Para Piran, contudo, o
WhatsApp também tem sido um meio de comunicação eficaz
“Em tempo hábil, a
gente consegue conversar com as comunidades para ver se realmente aconteceu ou
não aconteceu um determinado fato. Daí a gente consegue disseminar a verdade.
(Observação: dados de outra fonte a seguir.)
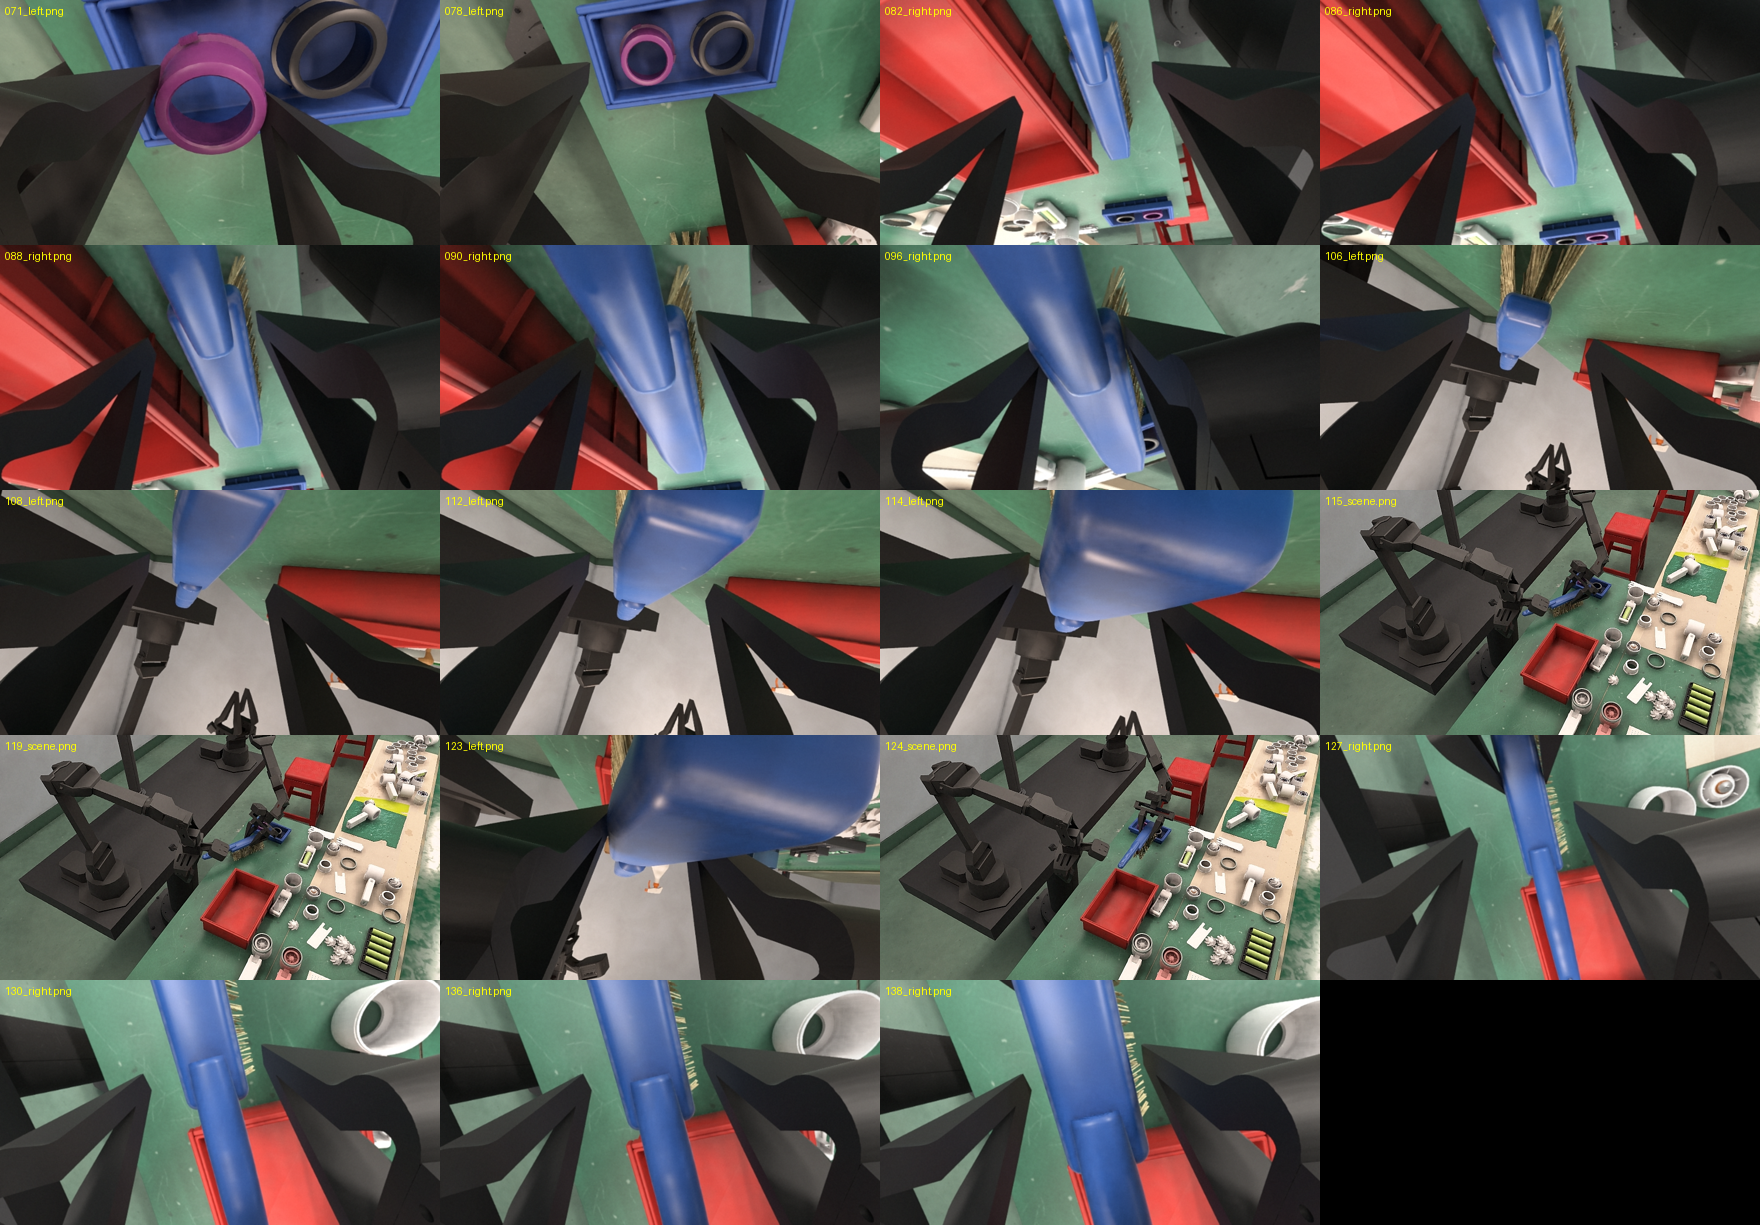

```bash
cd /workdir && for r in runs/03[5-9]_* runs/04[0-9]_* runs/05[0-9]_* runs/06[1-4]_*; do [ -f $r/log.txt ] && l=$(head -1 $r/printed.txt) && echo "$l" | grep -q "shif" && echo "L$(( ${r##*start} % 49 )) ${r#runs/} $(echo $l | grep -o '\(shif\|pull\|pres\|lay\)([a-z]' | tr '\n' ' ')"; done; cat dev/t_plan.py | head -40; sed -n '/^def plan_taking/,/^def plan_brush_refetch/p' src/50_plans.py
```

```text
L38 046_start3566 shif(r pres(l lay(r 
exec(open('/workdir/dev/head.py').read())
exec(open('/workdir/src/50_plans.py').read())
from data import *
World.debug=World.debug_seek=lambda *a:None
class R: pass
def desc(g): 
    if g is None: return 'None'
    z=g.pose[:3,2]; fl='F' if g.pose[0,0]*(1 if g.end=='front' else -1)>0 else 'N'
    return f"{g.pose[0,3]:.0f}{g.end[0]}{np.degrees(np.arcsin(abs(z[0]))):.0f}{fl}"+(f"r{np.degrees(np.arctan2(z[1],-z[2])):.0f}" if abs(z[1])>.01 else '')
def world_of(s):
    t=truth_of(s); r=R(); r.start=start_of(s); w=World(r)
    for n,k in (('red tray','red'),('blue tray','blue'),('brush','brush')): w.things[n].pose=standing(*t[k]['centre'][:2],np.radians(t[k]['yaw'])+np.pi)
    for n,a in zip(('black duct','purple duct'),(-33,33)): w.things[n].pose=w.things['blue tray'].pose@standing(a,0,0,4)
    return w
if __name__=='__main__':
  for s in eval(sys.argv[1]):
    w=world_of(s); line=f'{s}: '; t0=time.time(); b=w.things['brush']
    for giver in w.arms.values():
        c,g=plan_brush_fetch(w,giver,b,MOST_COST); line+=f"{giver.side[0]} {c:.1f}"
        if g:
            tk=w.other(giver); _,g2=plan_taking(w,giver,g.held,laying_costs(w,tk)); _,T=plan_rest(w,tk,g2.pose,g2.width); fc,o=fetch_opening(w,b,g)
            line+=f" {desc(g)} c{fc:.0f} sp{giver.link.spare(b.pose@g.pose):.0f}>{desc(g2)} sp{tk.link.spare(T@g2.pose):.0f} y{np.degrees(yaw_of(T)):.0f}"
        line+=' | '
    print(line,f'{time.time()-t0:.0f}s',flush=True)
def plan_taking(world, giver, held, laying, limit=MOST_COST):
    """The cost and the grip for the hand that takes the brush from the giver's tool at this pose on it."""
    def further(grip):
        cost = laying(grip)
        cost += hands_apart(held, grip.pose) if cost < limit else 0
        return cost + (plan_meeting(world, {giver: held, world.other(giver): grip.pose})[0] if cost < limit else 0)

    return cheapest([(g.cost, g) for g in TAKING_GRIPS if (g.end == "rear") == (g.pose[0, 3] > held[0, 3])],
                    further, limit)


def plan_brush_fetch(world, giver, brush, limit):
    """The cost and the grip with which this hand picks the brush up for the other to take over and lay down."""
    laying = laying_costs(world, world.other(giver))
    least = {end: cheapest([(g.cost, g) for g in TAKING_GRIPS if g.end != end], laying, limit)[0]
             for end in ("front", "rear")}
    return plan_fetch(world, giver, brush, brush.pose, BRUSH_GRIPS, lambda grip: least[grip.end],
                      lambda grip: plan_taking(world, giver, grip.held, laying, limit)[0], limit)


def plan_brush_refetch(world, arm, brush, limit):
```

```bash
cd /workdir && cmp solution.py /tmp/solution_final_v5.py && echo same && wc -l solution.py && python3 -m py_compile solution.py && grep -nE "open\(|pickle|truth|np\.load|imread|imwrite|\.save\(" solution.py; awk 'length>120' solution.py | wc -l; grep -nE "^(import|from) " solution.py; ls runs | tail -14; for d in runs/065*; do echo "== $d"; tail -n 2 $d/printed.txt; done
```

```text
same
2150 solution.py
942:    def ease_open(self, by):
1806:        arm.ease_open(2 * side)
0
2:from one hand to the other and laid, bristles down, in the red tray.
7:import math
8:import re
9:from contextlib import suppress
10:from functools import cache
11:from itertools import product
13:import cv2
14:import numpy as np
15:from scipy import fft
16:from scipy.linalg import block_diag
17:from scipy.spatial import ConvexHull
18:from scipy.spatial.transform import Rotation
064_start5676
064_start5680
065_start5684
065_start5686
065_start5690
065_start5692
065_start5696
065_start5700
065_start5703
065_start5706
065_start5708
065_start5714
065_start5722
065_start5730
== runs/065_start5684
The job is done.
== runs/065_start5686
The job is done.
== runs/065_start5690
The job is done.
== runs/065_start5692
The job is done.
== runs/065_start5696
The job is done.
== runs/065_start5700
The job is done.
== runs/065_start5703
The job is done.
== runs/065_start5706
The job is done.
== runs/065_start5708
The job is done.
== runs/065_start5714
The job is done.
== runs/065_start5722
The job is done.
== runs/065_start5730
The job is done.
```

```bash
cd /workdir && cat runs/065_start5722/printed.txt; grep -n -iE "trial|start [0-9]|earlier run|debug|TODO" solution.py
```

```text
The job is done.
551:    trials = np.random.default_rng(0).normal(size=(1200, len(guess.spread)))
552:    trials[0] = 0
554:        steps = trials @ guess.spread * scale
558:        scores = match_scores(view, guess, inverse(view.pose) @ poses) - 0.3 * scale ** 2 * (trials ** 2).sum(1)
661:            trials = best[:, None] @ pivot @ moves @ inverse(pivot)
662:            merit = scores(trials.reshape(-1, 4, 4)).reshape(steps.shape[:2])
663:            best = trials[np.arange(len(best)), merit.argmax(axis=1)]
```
Tem muita maldade hoje na rede social. Você sabe que tem.”
É um mundo conectado
totalmente diferente do que a região de Trairão e Novo Progresso era há pouco
menos de 20 anos. Com a BR-163 ainda sem asfaltamento, a região se sentia
isolada do resto do Pará e do mundo.
• Internet só chegou na cidade há cinco
anos, diz um “pioneiro”
Ailton Almeida, pai do
vereador Aridelson, é um dos “pioneiros” – como se diz na região a respeito dos
moradores não indígenas mais antigos – de Trairão, na qual chegou, já adulto,
em 3 de outubro de 1980. Na época trabalhava com um caminhão Chevrolet para o
transporte de tubos de concreto de bueiros usados na urbanização do núcleo
habitacional após a abertura da BR-163. Nunca mais saiu do município.
A partir dos anos
1980, a estrada se deteriorou. Os atoleiros eram, muitas vezes,
intransponíveis, o que agravou o isolamento da cidade. A única estação de rádio
captada na localidade, segundo Ailton, era a Rádio Nacional de Brasília. “Era a
nossa diversão. A gente sintonizava para ouvir uma musiquinha, um comentário. A
notícia do Brasil era A voz do Brasil. Também lembro de um programa, o Acredite
se quiser.” A série radiofônica era baseada em “testemunhos de fatos de difícil
explicação”.
A energia elétrica só
chegou em 1986, mas ainda de forma precária, por meio de um motor de quatro
cilindros movido a óleo diesel. A primeira antena parabólica do município era
comunitária, mas ficava na sede de uma fazenda a uns 4 km do centro da cidade.
Os moradores, segundo Ailton, só foram ter acesso às antenas parabólicas
individuais em 1996. Ainda assim, só era possível adquiri-las por meio de
encomendas em grupos, pois eram caras.
Segundo Ailton, a
telefonia só chegou no município há apenas 25 anos, em 1998. O telefone celular
entrou em operação há apenas 15 anos, em 2009. E a internet, tão somente há
cinco anos. “De lá pra cá, só veio melhorando nossa comunicação. Graças a Deus,
não piorou mais, não.”
Hoje Ailton não
desgruda do seu telefone celular e dos grupos de WhatsApp por onde se informa
sobre tudo no município. “Nossa comunicação hoje, pra gente se comunicar, pra
nós espalharmos uma notícia rápida, é tudo por meio de grupo de WhatsApp. Tem
outro jeito, não. Aí você espalha rápido. Toda a região é intercolada em grupos
de WhatsApp. Esses dias uma menina morreu lá em Uruará, num acidente lá.
Botaram no grupo e no mesmo dia a família entrou em contato e ela já foi
buscada. Rápido, rápido”, disse o seu filho, Aridelson.